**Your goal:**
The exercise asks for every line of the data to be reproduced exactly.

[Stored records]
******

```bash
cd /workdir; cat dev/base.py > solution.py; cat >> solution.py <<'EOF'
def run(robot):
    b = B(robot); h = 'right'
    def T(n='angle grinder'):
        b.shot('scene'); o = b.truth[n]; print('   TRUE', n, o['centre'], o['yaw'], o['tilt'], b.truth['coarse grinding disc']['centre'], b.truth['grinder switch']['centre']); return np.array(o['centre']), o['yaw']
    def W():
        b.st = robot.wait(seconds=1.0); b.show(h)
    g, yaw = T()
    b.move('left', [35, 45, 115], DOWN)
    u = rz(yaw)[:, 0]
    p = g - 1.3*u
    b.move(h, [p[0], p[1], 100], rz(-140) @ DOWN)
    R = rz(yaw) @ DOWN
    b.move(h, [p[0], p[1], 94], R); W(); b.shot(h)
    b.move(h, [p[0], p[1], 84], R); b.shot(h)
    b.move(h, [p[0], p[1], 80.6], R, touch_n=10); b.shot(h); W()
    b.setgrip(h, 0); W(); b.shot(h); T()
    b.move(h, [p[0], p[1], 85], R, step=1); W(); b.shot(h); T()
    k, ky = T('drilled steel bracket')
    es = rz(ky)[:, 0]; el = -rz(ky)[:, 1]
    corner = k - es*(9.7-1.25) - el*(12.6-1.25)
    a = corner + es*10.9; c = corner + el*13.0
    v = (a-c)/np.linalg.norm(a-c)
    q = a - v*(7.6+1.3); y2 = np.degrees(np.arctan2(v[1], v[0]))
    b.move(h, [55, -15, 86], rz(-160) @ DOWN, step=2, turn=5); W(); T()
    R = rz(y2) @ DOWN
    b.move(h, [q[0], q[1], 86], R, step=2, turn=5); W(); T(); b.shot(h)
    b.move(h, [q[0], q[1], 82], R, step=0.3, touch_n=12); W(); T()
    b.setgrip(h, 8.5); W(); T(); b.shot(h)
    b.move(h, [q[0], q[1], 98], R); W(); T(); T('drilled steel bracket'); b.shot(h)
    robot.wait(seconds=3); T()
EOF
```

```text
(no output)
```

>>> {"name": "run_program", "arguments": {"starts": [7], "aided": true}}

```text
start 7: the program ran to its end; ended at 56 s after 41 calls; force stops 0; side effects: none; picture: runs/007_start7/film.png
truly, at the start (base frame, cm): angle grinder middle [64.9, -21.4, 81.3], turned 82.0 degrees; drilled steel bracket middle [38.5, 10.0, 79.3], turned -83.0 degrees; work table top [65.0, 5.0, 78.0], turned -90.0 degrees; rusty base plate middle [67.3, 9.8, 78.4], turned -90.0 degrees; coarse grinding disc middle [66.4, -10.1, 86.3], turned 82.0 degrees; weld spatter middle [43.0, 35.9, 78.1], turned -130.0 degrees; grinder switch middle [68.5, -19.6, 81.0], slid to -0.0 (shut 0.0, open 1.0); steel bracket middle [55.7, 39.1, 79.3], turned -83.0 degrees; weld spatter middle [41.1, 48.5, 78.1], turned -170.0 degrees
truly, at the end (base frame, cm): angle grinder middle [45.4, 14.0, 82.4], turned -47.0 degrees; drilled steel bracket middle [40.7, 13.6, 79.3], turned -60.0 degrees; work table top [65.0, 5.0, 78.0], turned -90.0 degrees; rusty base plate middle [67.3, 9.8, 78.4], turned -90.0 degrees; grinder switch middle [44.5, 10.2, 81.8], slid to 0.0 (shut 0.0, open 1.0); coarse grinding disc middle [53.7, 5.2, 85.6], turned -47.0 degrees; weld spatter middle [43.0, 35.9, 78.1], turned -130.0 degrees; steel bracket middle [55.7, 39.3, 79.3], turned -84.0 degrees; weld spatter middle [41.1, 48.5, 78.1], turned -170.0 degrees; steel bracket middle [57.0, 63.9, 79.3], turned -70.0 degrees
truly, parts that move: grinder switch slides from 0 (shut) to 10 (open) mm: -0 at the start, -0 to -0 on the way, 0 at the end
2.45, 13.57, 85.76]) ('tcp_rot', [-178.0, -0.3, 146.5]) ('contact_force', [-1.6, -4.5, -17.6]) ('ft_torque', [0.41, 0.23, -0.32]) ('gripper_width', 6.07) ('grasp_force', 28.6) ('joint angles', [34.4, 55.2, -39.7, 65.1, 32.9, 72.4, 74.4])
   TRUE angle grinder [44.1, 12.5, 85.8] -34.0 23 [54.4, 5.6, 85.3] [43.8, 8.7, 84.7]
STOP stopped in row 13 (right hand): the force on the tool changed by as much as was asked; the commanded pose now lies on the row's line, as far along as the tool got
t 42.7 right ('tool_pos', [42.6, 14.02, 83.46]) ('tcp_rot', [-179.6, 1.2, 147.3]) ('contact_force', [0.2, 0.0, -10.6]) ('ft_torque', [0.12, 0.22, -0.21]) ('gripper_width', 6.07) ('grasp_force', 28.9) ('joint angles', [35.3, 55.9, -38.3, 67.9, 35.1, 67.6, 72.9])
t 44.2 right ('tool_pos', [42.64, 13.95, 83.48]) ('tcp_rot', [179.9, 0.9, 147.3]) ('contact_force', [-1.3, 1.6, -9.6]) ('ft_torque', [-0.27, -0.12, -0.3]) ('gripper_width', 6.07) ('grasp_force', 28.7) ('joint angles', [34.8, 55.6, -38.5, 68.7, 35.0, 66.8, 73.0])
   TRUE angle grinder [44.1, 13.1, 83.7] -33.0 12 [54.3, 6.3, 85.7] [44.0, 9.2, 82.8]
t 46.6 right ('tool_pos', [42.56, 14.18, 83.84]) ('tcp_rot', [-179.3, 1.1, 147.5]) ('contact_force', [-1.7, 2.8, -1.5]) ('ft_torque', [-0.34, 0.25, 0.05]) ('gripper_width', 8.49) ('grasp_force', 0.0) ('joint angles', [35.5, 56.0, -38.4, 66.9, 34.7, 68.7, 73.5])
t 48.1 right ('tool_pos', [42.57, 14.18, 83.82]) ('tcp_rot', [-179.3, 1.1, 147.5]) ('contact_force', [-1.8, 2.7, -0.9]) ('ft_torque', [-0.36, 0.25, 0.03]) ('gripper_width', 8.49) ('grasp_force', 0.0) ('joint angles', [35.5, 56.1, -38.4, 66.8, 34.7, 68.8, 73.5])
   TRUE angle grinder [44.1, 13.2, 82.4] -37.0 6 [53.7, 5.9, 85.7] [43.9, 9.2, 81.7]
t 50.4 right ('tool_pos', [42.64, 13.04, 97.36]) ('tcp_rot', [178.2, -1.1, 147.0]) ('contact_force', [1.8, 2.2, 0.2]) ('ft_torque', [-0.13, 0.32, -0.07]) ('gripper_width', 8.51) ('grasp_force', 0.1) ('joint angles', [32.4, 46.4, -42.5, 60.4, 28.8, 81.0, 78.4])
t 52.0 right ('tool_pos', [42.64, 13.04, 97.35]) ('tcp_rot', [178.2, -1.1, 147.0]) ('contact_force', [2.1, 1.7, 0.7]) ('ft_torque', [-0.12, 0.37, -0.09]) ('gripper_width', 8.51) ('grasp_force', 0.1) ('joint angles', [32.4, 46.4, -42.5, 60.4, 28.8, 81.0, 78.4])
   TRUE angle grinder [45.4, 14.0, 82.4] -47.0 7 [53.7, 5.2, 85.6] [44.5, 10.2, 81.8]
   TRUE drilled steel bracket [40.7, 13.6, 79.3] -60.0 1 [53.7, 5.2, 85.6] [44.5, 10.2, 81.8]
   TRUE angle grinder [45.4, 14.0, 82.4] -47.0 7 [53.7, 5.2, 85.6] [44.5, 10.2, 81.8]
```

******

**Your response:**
```bash
cd /workdir; cat dev/base.py > solution.py; cat >> solution.py <<'EOF'
def run(robot):
    b = B(robot); h = 'right'
    def T(n='angle grinder'):
        b.shot('scene'); o = b.truth[n]; print('   TRUE', n, o['centre'], o['yaw'], o['tilt'], b.truth['coarse grinding disc']['centre'], b.truth['grinder switch']['centre']); return np.array(o['centre']), o['yaw']
    def W():
        b.st = robot.wait(seconds=1.0); b.show(h)
    g, yaw = T()
    b.move('left', [35, 45, 115], DOWN)
    u = rz(yaw)[:, 0]
    p = g - 1.3*u
    b.move(h, [p[0], p[1], 100], rz(-140) @ DOWN)
    R = rz(yaw) @ DOWN
    b.move(h, [p[0], p[1], 94], R); W(); b.shot(h)
    b.move(h, [p[0], p[1], 84], R); b.shot(h)
    b.move(h, [p[0], p[1], 80.6], R, touch_n=10); b.shot(h); W()
    b.setgrip(h, 0); W(); b.shot(h); T()
    b.move(h, [p[0], p[1], 85], R, step=1); W(); b.shot(h); T()
    k, ky = T('drilled steel bracket')
    es = rz(ky)[:, 0]; el = -rz(ky)[:, 1]
    corner = k - es*(9.7-1.25) - el*(12.6-1.25)
    a = corner + es*10.9; c = corner + el*13.0
    v = (a-c)/np.linalg.norm(a-c)
    q = a - v*(7.6+1.3); y2 = np.degrees(np.arctan2(v[1], v[0]))
    b.move(h, [55, -15, 86], rz(-160) @ DOWN, step=2, turn=5); W(); T()
    R = rz(y2) @ DOWN
    b.move(h, [q[0], q[1], 86], R, step=2, turn=5); W(); T(); b.shot(h)
    b.move(h, [q[0], q[1], 82], R, step=0.3, touch_n=12); W(); T()
    b.setgrip(h, 8.5); W(); T(); b.shot(h)
    b.move(h, [q[0], q[1], 98], R); W(); T(); T('drilled steel bracket'); b.shot(h)
    robot.wait(seconds=3); T()
EOF
```

```text
(no output)
```

>>> {"name": "run_program", "arguments": {"starts": [7], "aided": true}}

```text
start 7: the program ran to its end; ended at 56 s after 41 calls; force stops 0; side effects: none; picture: runs/007_start7/film.png
truly, at the start (base frame, cm): angle grinder middle [64.9, -21.4, 81.3], turned 82.0 degrees; drilled steel bracket middle [38.5, 10.0, 79.3], turned -83.0 degrees; work table top [65.0, 5.0, 78.0], turned -90.0 degrees; rusty base plate middle [67.3, 9.8, 78.4], turned -90.0 degrees; coarse grinding disc middle [66.4, -10.1, 86.3], turned 82.0 degrees; weld spatter middle [43.0, 35.9, 78.1], turned -130.0 degrees; grinder switch middle [68.5, -19.6, 81.0], slid to -0.0 (shut 0.0, open 1.0); steel bracket middle [55.7, 39.1, 79.3], turned -83.0 degrees; weld spatter middle [41.1, 48.5, 78.1], turned -170.0 degrees
truly, at the end (base frame, cm): angle grinder middle [45.4, 14.0, 82.4], turned -47.0 degrees; drilled steel bracket middle [40.7, 13.6, 79.3], turned -60.0 degrees; work table top [65.0, 5.0, 78.0], turned -90.0 degrees; rusty base plate middle [67.3, 9.8, 78.4], turned -90.0 degrees; grinder switch middle [44.5, 10.2, 81.8], slid to 0.0 (shut 0.0, open 1.0); coarse grinding disc middle [53.7, 5.2, 85.6], turned -47.0 degrees; weld spatter middle [43.0, 35.9, 78.1], turned -130.0 degrees; steel bracket middle [55.7, 39.3, 79.3], turned -84.0 degrees; weld spatter middle [41.1, 48.5, 78.1], turned -170.0 degrees; steel bracket middle [57.0, 63.9, 79.3], turned -70.0 degrees
truly, parts that move: grinder switch slides from 0 (shut) to 10 (open) mm: -0 at the start, -0 to -0 on the way, 0 at the end
2.45, 13.57, 85.76]) ('tcp_rot', [-178.0, -0.3, 146.5]) ('contact_force', [-1.6, -4.5, -17.6]) ('ft_torque', [0.41, 0.23, -0.32]) ('gripper_width', 6.07) ('grasp_force', 28.6) ('joint angles', [34.4, 55.2, -39.7, 65.1, 32.9, 72.4, 74.4])
   TRUE angle grinder [44.1, 12.5, 85.8] -34.0 23 [54.4, 5.6, 85.3] [43.8, 8.7, 84.7]
STOP stopped in row 13 (right hand): the force on the tool changed by as much as was asked; the commanded pose now lies on the row's line, as far along as the tool got
t 42.7 right ('tool_pos', [42.6, 14.02, 83.46]) ('tcp_rot', [-179.6, 1.2, 147.3]) ('contact_force', [0.2, 0.0, -10.6]) ('ft_torque', [0.12, 0.22, -0.21]) ('gripper_width', 6.07) ('grasp_force', 28.9) ('joint angles', [35.3, 55.9, -38.3, 67.9, 35.1, 67.6, 72.9])
t 44.2 right ('tool_pos', [42.64, 13.95, 83.48]) ('tcp_rot', [179.9, 0.9, 147.3]) ('contact_force', [-1.3, 1.6, -9.6]) ('ft_torque', [-0.27, -0.12, -0.3]) ('gripper_width', 6.07) ('grasp_force', 28.7) ('joint angles', [34.8, 55.6, -38.5, 68.7, 35.0, 66.8, 73.0])
   TRUE angle grinder [44.1, 13.1, 83.7] -33.0 12 [54.3, 6.3, 85.7] [44.0, 9.2, 82.8]
t 46.6 right ('tool_pos', [42.56, 14.18, 83.84]) ('tcp_rot', [-179.3, 1.1, 147.5]) ('contact_force', [-1.7, 2.8, -1.5]) ('ft_torque', [-0.34, 0.25, 0.05]) ('gripper_width', 8.49) ('grasp_force', 0.0) ('joint angles', [35.5, 56.0, -38.4, 66.9, 34.7, 68.7, 73.5])
t 48.1 right ('tool_pos', [42.57, 14.18, 83.82]) ('tcp_rot', [-179.3, 1.1, 147.5]) ('contact_force', [-1.8, 2.7, -0.9]) ('ft_torque', [-0.36, 0.25, 0.03]) ('gripper_width', 8.49) ('grasp_force', 0.0) ('joint angles', [35.5, 56.1, -38.4, 66.8, 34.7, 68.8, 73.5])
   TRUE angle grinder [44.1, 13.2, 82.4] -37.0 6 [53.7, 5.9, 85.7] [43.9, 9.2, 81.7]
t 50.4 right ('tool_pos', [42.64, 13.04, 97.36]) ('tcp_rot', [178.2, -1.1, 147.0]) ('contact_force', [1.8, 2.2, 0.2]) ('ft_torque', [-0.13, 0.32, -0.07]) ('gripper_width', 8.51) ('grasp_force', 0.1) ('joint angles', [32.4, 46.4, -42.5, 60.4, 28.8, 81.0, 78.4])
t 52.0 right ('tool_pos', [42.64, 13.04, 97.35]) ('tcp_rot', [178.2, -1.1, 147.0]) ('contact_force', [2.1, 1.7, 0.7]) ('ft_torque', [-0.12, 0.37, -0.09]) ('gripper_width', 8.51) ('grasp_force', 0.1) ('joint angles', [32.4, 46.4, -42.5, 60.4, 28.8, 81.0, 78.4])
   TRUE angle grinder [45.4, 14.0, 82.4] -47.0 7 [53.7, 5.2, 85.6] [44.5, 10.2, 81.8]
   TRUE drilled steel bracket [40.7, 13.6, 79.3] -60.0 1 [53.7, 5.2, 85.6] [44.5, 10.2, 81.8]
   TRUE angle grinder [45.4, 14.0, 82.4] -47.0 7 [53.7, 5.2, 85.6] [44.5, 10.2, 81.8]
```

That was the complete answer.